Una delle abitudini personali che mi ha causato più problemi è la mia fretta di superare il più rapidamente possibile la situazione attuale in cui mi sento a disagio, per potermi rilassare. Questo non funziona quando sono al volante, quando bisogna essere pienamente presenti, prestando attenzione al vicino e al lontano, alla sinistra e alla destra. E la vista cambia continuamente se sono in movimento, molto di più di quando sono ferma. Questo significa stare continuamente all’erta e rimanere presente, in modo da poter notare immediatamente qualsiasi cosa sia diversa rispetto a un attimo fa.

Quando ho iniziato a guidare l’auto anni fa, ero sempre tesa e nervosa.

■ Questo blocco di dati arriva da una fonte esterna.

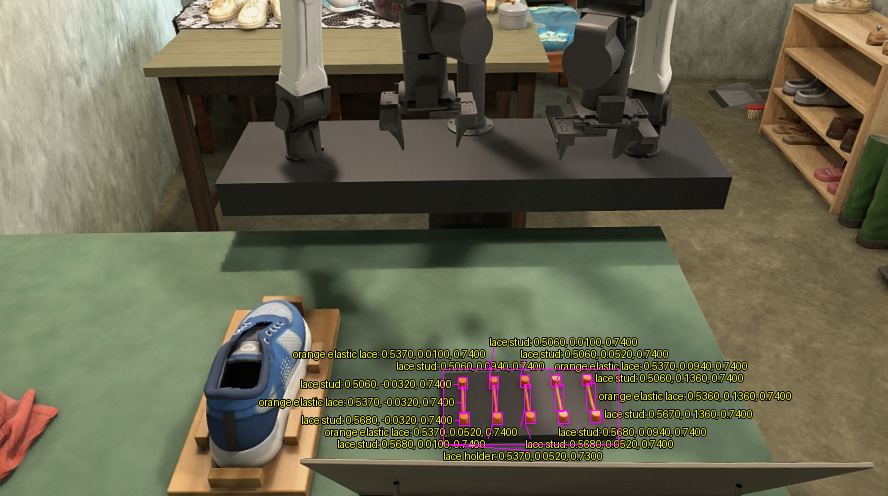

Essendo una persona con una forte tendenza alla miopia fin dalla prima infanzia, la vicinanza mi dava sicurezza, ad esempio tra le pagine di un libro, mentre la distanza mi sembrava pericolosa e spaventosa. Ora, è provato che l’occhio umano è più rilassato quando guarda in lontananza piuttosto che da vicino. Ma all’inizio questo mi sembrava controintuitivo, dato che mi sentivo molto più a mio agio a guardare da vicino.

Con un po’ di tempo, concentrazione dedicata e ripetizione, questo nuovo modello si è finalmente radicato nel mio sistema di credenze, poi nelle mie abitudini: rilassare lo sguardo e la mente per guardare lontano aiuta il mio sistema visivo a percepire di più, senza dovermi sforzare troppo per vedere. Alla fine, questo ha cominciato a diventare automatico. Se ora si insinua la tensione e l’affaticamento degli occhi, uno dei miei rimedi preferiti, oltre a battere le palpebre, chiudere gli occhi o fare palming, è semplicemente spostare lo sguardo in lontananza. Lontano può voler dire l’altro lato della stanza o fuori dalla finestra quando sono in casa, o guardare in fondo alla strada quando guido.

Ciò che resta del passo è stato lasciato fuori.